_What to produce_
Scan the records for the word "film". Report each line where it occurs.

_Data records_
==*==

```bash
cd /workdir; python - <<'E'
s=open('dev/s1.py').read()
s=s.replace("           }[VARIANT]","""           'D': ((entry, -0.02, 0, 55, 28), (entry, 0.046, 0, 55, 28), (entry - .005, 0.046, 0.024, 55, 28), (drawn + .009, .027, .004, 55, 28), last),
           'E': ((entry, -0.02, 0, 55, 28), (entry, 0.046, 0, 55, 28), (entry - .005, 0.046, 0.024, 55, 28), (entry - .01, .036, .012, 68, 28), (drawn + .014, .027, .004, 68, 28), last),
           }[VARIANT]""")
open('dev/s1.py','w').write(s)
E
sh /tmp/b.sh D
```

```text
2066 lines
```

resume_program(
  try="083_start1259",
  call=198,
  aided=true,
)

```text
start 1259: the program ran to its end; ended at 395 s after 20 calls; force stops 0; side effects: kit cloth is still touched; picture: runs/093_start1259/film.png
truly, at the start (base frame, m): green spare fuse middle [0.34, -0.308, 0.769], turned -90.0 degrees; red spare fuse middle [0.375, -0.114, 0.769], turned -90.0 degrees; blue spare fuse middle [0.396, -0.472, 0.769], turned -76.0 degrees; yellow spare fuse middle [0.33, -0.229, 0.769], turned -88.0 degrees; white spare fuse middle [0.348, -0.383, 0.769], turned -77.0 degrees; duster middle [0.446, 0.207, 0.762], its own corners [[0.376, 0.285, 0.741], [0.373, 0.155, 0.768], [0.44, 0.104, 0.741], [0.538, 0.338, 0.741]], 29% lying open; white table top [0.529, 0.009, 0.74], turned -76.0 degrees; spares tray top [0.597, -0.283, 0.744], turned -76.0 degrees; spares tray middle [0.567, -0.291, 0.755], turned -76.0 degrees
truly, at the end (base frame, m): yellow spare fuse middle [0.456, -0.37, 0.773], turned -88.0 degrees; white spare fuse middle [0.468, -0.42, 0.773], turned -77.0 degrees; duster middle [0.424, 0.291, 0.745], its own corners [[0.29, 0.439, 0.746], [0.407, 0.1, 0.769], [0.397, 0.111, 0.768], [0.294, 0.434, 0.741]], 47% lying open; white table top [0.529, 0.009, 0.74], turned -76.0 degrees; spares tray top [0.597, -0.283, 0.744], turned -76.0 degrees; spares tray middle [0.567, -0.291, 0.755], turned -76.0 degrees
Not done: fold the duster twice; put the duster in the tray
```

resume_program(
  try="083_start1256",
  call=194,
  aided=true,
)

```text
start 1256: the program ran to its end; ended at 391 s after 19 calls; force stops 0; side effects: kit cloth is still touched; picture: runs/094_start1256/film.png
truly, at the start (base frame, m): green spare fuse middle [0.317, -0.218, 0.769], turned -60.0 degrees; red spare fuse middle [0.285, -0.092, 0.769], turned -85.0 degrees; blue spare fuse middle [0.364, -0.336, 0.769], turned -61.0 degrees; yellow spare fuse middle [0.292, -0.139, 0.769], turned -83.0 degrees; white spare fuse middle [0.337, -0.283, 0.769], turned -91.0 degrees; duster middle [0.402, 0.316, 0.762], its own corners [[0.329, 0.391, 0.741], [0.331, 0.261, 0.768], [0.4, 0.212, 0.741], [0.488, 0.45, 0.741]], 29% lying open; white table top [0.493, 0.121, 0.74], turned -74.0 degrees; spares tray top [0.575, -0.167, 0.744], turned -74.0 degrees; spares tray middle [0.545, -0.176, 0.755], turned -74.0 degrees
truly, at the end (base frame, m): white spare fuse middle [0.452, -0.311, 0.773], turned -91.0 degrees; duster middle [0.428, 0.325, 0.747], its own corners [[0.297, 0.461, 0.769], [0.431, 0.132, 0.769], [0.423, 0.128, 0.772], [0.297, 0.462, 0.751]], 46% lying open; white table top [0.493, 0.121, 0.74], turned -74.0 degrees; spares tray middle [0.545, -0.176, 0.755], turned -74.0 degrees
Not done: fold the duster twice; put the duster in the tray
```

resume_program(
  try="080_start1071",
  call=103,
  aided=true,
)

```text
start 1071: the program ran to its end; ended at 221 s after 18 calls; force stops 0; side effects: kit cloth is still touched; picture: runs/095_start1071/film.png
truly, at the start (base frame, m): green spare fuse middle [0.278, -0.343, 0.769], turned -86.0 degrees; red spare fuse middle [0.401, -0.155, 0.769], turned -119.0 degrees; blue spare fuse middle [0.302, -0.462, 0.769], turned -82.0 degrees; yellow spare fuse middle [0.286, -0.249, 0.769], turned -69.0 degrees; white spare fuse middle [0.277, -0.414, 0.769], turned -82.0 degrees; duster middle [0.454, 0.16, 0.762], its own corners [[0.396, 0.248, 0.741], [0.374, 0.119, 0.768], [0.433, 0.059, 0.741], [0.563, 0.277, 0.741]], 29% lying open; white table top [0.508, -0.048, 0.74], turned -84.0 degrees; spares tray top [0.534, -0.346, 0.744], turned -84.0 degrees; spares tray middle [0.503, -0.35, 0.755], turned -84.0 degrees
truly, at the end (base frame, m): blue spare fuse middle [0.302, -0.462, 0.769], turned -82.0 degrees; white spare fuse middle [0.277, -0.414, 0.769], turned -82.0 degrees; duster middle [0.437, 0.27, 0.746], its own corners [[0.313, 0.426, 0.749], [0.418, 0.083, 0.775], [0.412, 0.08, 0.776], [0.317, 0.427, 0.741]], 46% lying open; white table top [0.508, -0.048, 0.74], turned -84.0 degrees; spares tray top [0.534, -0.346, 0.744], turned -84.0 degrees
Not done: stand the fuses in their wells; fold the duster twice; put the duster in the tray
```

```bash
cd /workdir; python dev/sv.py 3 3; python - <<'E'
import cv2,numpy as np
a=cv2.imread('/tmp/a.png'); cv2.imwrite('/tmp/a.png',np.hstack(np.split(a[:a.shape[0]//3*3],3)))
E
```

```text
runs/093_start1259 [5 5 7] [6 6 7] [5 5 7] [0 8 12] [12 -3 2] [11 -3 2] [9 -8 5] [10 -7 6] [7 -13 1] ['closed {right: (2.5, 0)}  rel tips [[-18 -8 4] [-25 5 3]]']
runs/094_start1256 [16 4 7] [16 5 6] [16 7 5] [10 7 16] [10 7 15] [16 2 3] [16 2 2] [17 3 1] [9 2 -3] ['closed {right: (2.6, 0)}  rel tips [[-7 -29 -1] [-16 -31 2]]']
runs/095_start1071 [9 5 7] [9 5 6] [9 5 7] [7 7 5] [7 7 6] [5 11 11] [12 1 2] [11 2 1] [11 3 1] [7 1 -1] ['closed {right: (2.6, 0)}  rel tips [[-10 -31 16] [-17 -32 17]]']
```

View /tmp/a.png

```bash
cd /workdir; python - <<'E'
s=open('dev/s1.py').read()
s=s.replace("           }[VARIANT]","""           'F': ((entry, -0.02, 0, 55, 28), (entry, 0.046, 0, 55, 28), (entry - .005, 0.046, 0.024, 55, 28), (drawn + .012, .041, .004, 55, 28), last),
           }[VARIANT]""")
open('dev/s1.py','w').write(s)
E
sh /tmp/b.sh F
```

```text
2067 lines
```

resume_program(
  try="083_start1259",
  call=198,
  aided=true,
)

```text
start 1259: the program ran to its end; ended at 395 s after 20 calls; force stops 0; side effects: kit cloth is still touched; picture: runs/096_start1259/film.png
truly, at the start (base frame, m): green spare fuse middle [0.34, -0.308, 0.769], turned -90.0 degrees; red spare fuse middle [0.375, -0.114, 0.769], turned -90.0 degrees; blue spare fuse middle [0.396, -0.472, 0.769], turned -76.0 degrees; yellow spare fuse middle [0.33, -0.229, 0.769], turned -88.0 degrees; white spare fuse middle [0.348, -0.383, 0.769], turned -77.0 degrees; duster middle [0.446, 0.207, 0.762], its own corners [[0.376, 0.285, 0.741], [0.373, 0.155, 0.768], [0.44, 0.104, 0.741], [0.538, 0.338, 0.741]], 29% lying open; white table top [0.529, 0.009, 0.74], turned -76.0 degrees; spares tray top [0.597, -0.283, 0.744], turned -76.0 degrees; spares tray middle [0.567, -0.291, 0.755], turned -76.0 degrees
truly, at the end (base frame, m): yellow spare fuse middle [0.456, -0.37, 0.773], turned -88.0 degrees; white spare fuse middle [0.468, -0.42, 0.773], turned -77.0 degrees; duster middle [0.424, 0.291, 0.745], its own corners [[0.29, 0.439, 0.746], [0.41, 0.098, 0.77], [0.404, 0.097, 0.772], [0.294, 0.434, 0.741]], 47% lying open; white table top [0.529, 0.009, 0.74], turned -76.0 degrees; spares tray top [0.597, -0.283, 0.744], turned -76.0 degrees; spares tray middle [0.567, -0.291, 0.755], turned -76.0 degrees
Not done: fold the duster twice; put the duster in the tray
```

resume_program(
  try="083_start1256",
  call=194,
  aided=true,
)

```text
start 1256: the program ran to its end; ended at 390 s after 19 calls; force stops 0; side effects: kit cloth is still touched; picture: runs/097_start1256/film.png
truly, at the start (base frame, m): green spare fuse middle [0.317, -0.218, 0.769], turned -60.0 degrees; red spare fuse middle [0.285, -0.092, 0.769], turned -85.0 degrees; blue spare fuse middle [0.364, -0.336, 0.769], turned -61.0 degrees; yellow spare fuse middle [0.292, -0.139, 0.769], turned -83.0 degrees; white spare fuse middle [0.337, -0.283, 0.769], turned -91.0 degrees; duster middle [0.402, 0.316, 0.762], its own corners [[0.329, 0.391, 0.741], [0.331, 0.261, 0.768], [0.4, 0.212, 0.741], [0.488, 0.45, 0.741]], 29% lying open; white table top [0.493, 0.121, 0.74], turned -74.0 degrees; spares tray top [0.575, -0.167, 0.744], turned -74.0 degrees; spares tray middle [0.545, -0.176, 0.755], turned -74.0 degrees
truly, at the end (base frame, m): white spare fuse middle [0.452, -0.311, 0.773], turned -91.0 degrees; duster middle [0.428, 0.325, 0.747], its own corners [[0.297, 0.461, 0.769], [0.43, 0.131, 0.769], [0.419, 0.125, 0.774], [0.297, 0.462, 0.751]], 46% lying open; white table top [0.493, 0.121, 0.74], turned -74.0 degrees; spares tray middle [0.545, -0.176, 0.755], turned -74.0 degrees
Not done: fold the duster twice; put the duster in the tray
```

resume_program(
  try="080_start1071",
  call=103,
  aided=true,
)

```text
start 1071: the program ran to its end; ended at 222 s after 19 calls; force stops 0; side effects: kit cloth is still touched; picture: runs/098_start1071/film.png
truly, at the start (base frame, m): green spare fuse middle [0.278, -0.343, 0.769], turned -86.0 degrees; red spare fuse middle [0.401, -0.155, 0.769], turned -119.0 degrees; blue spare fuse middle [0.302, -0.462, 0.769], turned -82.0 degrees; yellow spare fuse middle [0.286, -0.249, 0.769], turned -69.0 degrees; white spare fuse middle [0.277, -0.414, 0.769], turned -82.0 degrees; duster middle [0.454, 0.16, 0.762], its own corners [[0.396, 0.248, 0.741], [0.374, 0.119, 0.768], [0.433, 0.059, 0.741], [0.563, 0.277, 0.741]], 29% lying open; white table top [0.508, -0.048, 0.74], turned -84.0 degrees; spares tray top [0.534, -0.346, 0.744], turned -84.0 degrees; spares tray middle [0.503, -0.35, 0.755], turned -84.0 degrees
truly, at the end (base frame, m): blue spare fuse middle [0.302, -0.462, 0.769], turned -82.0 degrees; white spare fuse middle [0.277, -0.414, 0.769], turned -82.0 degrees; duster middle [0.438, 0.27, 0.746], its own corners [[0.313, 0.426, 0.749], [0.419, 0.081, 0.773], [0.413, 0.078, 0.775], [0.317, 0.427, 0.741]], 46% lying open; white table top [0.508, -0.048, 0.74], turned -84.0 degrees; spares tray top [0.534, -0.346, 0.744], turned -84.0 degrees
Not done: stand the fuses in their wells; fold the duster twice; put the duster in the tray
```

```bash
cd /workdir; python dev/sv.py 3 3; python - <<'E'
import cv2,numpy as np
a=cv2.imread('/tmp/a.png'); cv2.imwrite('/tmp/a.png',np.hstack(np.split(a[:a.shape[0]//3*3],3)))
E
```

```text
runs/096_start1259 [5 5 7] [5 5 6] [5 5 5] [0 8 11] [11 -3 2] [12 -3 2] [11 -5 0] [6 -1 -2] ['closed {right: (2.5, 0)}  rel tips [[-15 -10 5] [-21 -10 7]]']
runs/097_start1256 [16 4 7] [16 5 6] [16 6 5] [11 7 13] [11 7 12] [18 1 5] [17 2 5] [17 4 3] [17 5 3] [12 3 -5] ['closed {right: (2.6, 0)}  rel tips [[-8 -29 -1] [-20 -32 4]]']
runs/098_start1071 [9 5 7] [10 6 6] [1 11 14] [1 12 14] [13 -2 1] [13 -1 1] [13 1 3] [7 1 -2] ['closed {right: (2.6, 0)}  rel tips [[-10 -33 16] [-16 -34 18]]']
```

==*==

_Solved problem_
start 1259: the program ran to its end; ended at 395 s after 20 calls; force stops 0; side effects: kit cloth is still touched; picture: runs/093_start1259/film.png
start 1256: the program ran to its end; ended at 391 s after 19 calls; force stops 0; side effects: kit cloth is still touched; picture: runs/094_start1256/film.png
start 1071: the program ran to its end; ended at 221 s after 18 calls; force stops 0; side effects: kit cloth is still touched; picture: runs/095_start1071/film.png
start 1259: the program ran to its end; ended at 395 s after 20 calls; force stops 0; side effects: kit cloth is still touched; picture: runs/096_start1259/film.png
start 1256: the program ran to its end; ended at 390 s after 19 calls; force stops 0; side effects: kit cloth is still touched; picture: runs/097_start1256/film.png
start 1071: the program ran to its end; ended at 222 s after 19 calls; force stops 0; side effects: kit cloth is still touched; picture: runs/098_start1071/film.png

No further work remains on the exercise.